Was hatte sie denn bloß geritten, in Köln anzurufen?
Ein wenig das Glück teilen, das seltsamer Weise ihr Herz so zum Singen brachte?
Mit ihren Eltern?
Eine dümmere Idee hatte sie ja noch nie gehabt!
Ihr Handy klingelte beinahe umgehend. Ihre Mutter rief wohl erzürnt zurück. Das konnte eine Alma von Arnfeld nicht auf sich sitzen lassen!
Kathi schaltete das Gerät aus.
Sie hatte keine Bereitschaft, sie konnte das!
Sie warf sich auf ihr Bett, sprang schnell wieder hoch, schaltete das Radio ein, wählte einen Sender mit Kuschelsongs, drehte sich zu den sanften Tönen im Kreis, umarmte sich selbst.
Jede Minute der Nacht mit Kevin lief vor ihrem inneren Auge ab, vom ersten Blick auf sein hübsches Gesicht bis zu dem Moment, als sie aus überglücklichen Träumen aufgewacht war.
Und noch immer war sie nicht traurig, dass er gegangen war - nur glücklich, dass es ihn gegeben hatte!
Am Montag grinste Pascal sie an. „Na? Hat es sich ausgezahlt, dass wir dich alleine gelassen haben?"
Sie grinste den Kollegen frech an. „Ja! Durchaus! Willst du Einzelheiten wissen?"
Er hob abwehrend die Arme. „Nein! Verschone mich bitte mit schmutzigen Bettgeschichten!" Lachend betraten sie das Zimmer der Stationsärzte.
Jakob saß schon auf seinem Platz über der Patientendatei. „Ah! Ihr habt Geheimnisse vor mir!" beschwerte er sich.
„Schmutzige Geheimnisse!" erklärte Pascal und blinzelte dem Kollegen verschwörerisch zu.
„Ihr seid sowas von doof!" schimpfte Kathi.
Die beiden nahmen sie in die Arme. „Aber als Kuppler ausgesprochen erfolgreich!" meinte Jakob, der verstanden hatte.

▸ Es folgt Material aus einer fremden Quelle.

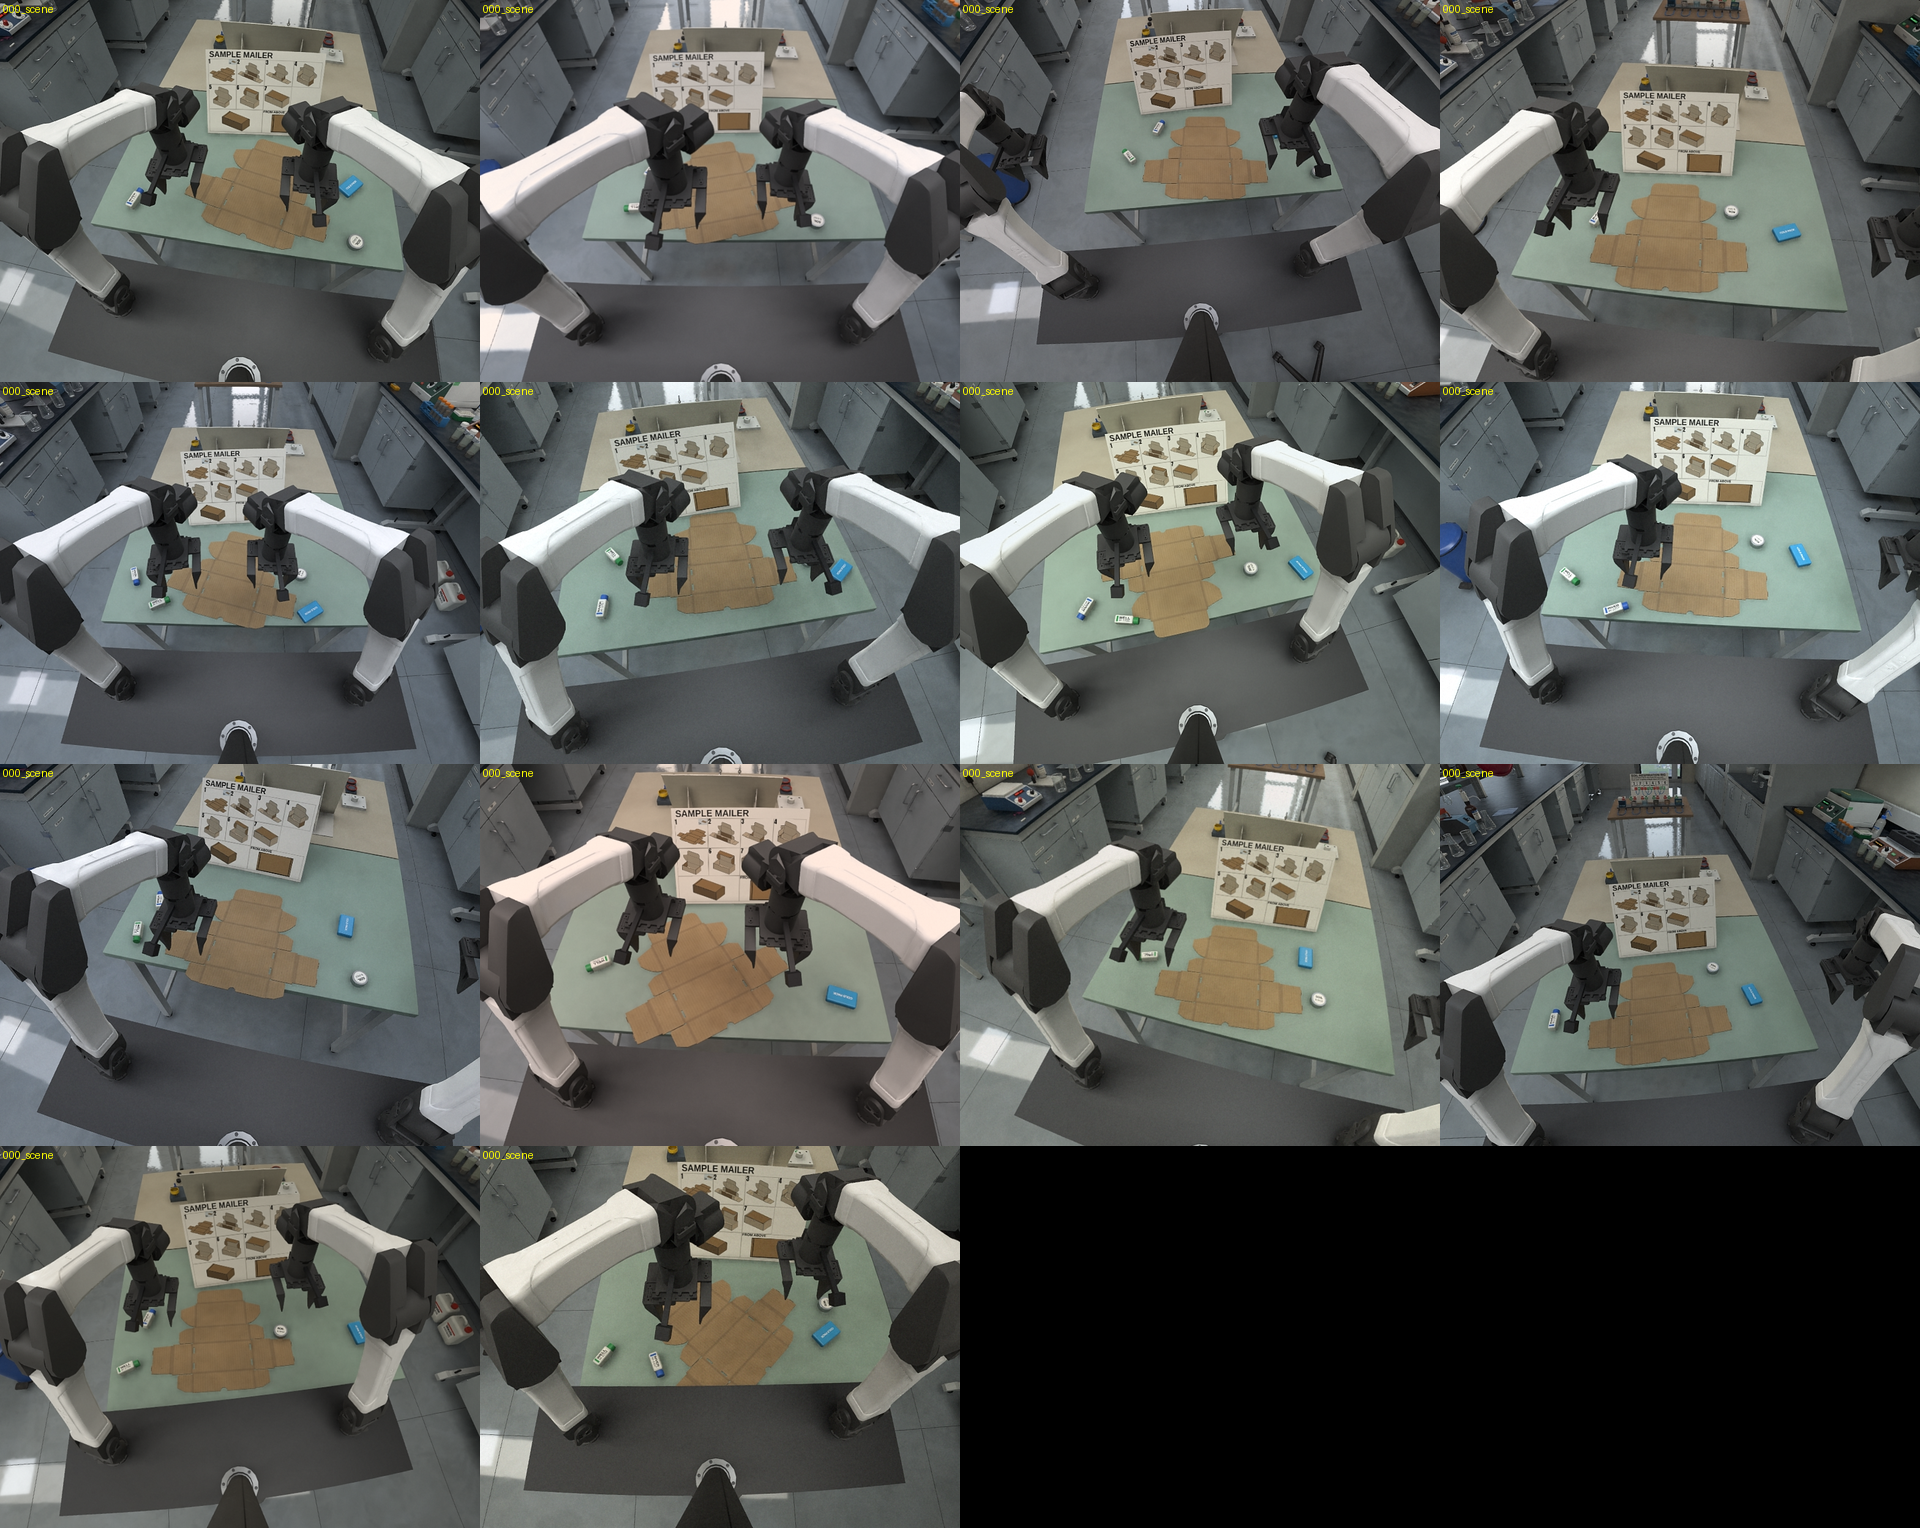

Da stürmte Monika herein. „Ich habe einen jungen Mann in der Leitung! Dr. Holbruck hat ihn zu uns überwiesen. Das ist doch dein Vater, oder?" fragte sie Pascal. „Also, dein alter Herr hat Herrn Berger eingeschärft, er bräuchte innerhalb von 14 Tagen einen Termin! Aber wir sind die nächsten drei Monate dicht! Er ist auch nur Kassenpatient!"
Kathis Blicke erdolchten die Stationssekretärin. „Das sollte ja wirklich keine Rolle spielen!" Sie klickte ihren Terminkalender am Computer an. „Am übernächsten Donnerstag, das ist der 10., kann er um 18 Uhr kommen!" verkündete sie.
Monika zog sich schnell zurück, verkündete dem hartnäckigen Vater die Nachricht.